Всеобщий восторг еще более усилился, когда подошли к последней возвышенности, с которой теперь нужно было спускаться вниз до самого Иерусалима (Лк. 19, 37). Это было одно из лучших мест в окрестности — Иерусалим был виден, как на картине: справа, над ужасной бездной возвышался храм Иерусалимский и из-за многочисленных, сияющей белизны, мраморных столбов своих казался искусственной громадой льдов, с золотым куполом, от которого лучи полуденного солнца отражались, по замечанию Флавия, бесчисленными молниями. Наружное великолепие его живо напоминало счастливые времена Давида и Соломона, но он был уже окружен мерзостью запустения, которая вскоре должна была стать на месте святе. Украшенная орлами римскими крепость Антония, с ее огромной башней, господствуя над высотой храма, казалось, подчеркивала унижение, в котором находился народ Божий. Тут же являлась взору претория Пилатова; но дворцы первосвященников казались удаленными и были отделены от храма пропастями46, как бы в знак внутреннего удаления их обитателей от Бога отцов своих. Останки дворцов Давида и Соломона уже едва были заметны во множестве новых зданий. На фоне этих картин, каждая из которых приводила на память и древнюю славу, и настоящий позор отечества, — взоры всех невольно обращались на Иисуса, Который, видимо, нес с Собой Иерусалиму его прежнее святое величие. Надежда на славное царство Мессии, казалось, готова была сбыться. «Так, — думали люди, — Он примирит нас с Богом, раздраженным нашими неправдами! (Лк. 19, 38.) Он восставит царство праотца нашего Давида! (Мк. 11, 10.) Под сенью Его мы снова насладимся миром, не будем рабами язычников!» И полнота патриотических чувств снова выражалась в восклицаниях; со всех сторон сыпались ветви, цветы и одежды; чаще и громче раздавалось «осанна».
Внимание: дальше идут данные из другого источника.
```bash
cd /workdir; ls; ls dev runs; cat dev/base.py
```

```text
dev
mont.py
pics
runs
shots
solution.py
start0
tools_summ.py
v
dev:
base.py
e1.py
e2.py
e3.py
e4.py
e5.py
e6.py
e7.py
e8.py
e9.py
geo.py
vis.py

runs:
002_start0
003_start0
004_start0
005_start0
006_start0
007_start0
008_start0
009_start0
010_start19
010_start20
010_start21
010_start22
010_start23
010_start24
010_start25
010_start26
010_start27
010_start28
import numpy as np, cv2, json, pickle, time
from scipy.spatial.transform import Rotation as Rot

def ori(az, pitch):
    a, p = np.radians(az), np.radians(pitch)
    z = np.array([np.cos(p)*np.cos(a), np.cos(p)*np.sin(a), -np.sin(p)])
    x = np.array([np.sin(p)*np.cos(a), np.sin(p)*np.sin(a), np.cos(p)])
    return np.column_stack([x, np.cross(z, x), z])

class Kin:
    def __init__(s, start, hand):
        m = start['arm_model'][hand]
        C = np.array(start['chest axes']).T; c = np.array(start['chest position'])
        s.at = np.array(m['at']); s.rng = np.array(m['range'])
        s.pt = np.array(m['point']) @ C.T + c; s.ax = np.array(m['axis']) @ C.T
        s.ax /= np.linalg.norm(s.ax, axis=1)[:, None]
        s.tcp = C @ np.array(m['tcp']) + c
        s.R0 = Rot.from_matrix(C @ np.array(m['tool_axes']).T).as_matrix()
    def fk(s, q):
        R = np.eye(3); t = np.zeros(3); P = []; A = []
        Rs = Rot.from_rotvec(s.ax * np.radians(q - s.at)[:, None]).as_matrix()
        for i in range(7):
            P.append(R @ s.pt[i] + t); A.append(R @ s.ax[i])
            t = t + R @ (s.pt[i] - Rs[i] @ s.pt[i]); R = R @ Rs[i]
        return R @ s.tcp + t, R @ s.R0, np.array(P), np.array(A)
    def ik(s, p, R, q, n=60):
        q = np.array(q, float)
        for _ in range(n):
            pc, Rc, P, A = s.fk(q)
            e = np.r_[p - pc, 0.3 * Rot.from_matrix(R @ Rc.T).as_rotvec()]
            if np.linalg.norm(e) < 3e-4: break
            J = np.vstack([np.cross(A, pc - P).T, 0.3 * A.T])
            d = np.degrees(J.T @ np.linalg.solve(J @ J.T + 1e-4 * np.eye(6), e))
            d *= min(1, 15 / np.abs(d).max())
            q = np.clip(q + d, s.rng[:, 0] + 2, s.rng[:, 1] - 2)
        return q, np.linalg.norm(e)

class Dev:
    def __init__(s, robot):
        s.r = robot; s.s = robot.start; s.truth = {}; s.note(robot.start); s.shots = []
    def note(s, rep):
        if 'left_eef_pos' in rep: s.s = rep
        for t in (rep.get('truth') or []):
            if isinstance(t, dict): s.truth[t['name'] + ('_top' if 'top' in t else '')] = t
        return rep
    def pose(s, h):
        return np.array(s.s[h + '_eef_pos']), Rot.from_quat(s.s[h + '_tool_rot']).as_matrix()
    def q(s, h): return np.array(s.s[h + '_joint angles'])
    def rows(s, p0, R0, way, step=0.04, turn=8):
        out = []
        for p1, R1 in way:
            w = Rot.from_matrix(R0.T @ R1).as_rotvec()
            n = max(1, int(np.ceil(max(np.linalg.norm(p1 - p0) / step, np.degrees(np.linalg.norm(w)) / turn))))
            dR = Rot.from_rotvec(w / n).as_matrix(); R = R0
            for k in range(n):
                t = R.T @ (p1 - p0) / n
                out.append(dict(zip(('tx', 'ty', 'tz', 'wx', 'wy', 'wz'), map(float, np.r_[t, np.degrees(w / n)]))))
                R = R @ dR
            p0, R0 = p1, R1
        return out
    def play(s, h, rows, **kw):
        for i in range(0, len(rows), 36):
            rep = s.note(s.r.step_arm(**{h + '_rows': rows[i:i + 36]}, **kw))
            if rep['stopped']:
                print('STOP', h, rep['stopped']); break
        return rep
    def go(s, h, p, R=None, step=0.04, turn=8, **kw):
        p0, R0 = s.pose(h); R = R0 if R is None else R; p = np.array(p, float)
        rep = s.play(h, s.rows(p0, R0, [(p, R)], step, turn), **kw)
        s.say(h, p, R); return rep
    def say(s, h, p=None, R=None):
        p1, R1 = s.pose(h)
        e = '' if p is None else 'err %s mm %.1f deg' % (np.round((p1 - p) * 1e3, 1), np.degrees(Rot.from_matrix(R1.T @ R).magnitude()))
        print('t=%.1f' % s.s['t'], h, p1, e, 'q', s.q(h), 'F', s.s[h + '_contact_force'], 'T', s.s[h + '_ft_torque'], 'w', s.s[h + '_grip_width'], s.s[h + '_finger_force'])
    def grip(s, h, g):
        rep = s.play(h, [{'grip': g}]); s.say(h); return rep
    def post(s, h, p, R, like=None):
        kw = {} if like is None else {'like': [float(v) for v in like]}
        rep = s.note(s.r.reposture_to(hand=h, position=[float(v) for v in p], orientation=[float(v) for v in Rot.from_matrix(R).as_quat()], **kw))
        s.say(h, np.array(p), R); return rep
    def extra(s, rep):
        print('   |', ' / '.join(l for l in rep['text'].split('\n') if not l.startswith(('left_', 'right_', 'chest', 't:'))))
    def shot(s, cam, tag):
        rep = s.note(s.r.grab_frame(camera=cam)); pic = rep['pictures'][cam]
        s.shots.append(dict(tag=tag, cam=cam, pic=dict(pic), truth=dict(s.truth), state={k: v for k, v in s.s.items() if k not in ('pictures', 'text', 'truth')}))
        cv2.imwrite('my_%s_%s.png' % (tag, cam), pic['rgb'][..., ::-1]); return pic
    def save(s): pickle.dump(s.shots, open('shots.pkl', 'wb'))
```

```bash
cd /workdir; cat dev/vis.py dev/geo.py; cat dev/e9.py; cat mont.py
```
Господь не препятствовал этому искреннему и радостному излиянию чувств, происходящих из пламенной, хотя несколько мечтательной любви к Нему и отечеству, и считал это следствием не просто обыкновенного стечения обстоятельств, а тайных, давно предсказанных пророками распоряжений самого Промысла, который так обращал внимание Иерусалима и всего народа на пришедшего Мессию. Думая таким образом, Он не мог не принять глубокого и сердечного участия в том, что происходило вокруг Него.